Talking tax with Jenny

CPA Australia at the Senate: What happened in the hearing room
CPA Australia appeared before the Senate Economics Legislation Committee on Tuesday, giving evidence on the Treasury Laws Amendment (Tax Reform No. 1) Bill 2026.
Together with CEO Chris Freeland AM and Chief of Policy Elinor Kasapidis, we went in with a clear message: our focus is not on whether this reform should occur, but on whether this measure, as currently designed, will operate effectively in practice.
In our submission, we identified three categories of unresolved design issues: key legislative instruments that determine who is taxed, at what rate, and on which assets have not yet been written; significant gaps in how the new rules interact with existing law — including deceased estates, CGT rollovers and private company sales; and a compliance burden on taxpayers and their advisers that is substantial.
The compliance cost debate
Much of the hearing focused on our compliance cost estimates — and for good reason.
Treasury's regulatory impact assessment puts the cost of the CGT and negative gearing changes at $88.4 million. Our analysis, set out in Appendix F of our submission, tells a very different story.
Treasury's figure appears to miss three structural costs baked into the design of the legislation itself. First, every disposal of a pre-2027 asset requires a two-regime CGT calculation, applying different rules to pre- and post-2027 components — adding an estimated 45 to 90 minutes of professional time per event across approximately 800,000 annual disposals.
Second, a five-step minimum tax calculation must be performed on every CGT return under the new regime, including returns where the top-up is nil. Third, every CGT asset held on 30 June 2027 requires a market value — and for unlisted assets like residential investment properties, private company shares, business goodwill and collectibles, that means a formal valuation. Treasury has not disclosed this cost at all.

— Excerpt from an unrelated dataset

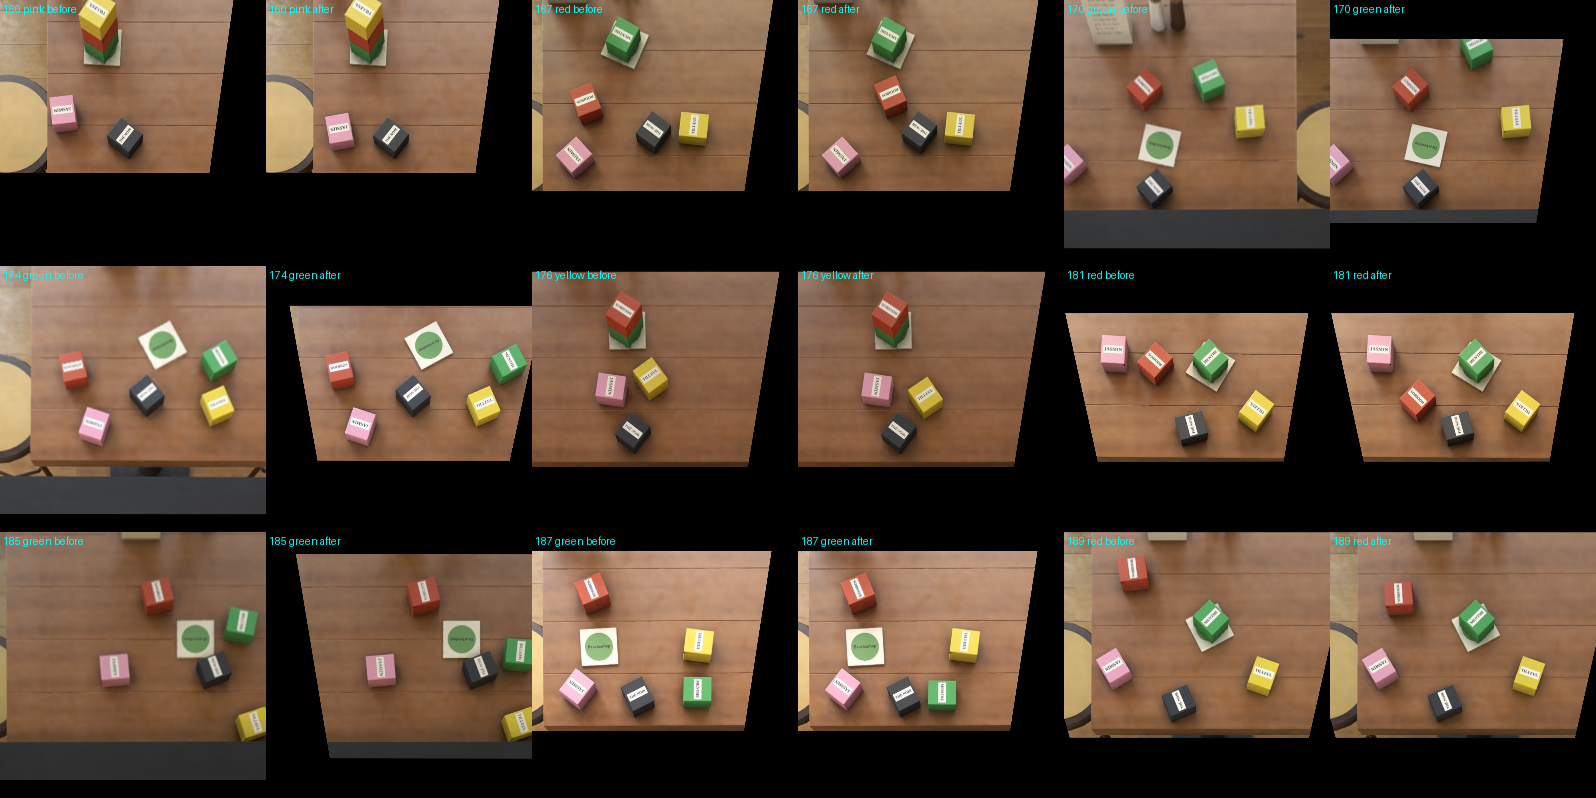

CPA Australia estimates ongoing annual compliance costs at $295 to $542 million per year, and a one-off transitional cost of $675 to $825 million — figures that received significant media attention during and after the hearing. Treasury confirmed the department had consulted with the ATO on its modelling but attributed the disparity to "differences in the model."
Errors in the explanatory memorandum
Also picked up by the media: CPA Australia identified six errors in Treasury's own worked examples in the explanatory memorandum. A Treasury official acknowledged these on the record, telling the Committee: "We will look to review that, and there will be an opportunity to correct those errors." That these errors existed at all — in a document designed to explain how the law works in practice — speaks to the pace at which this legislation has been developed.
Design concerns that didn't make the questions — but matter just as much
There were substantive concerns in our submission that the Committee didn't get to, and they deserve to be on the record.
On the 30% minimum tax, we raised serious questions about how it will treat genuine low-income earners and taxpayers who realise capital gains involuntarily — through deceased estate distributions, compulsory acquisition, or insolvency. These are not the populations the policy is designed to target, yet the minimum tax makes no distinction.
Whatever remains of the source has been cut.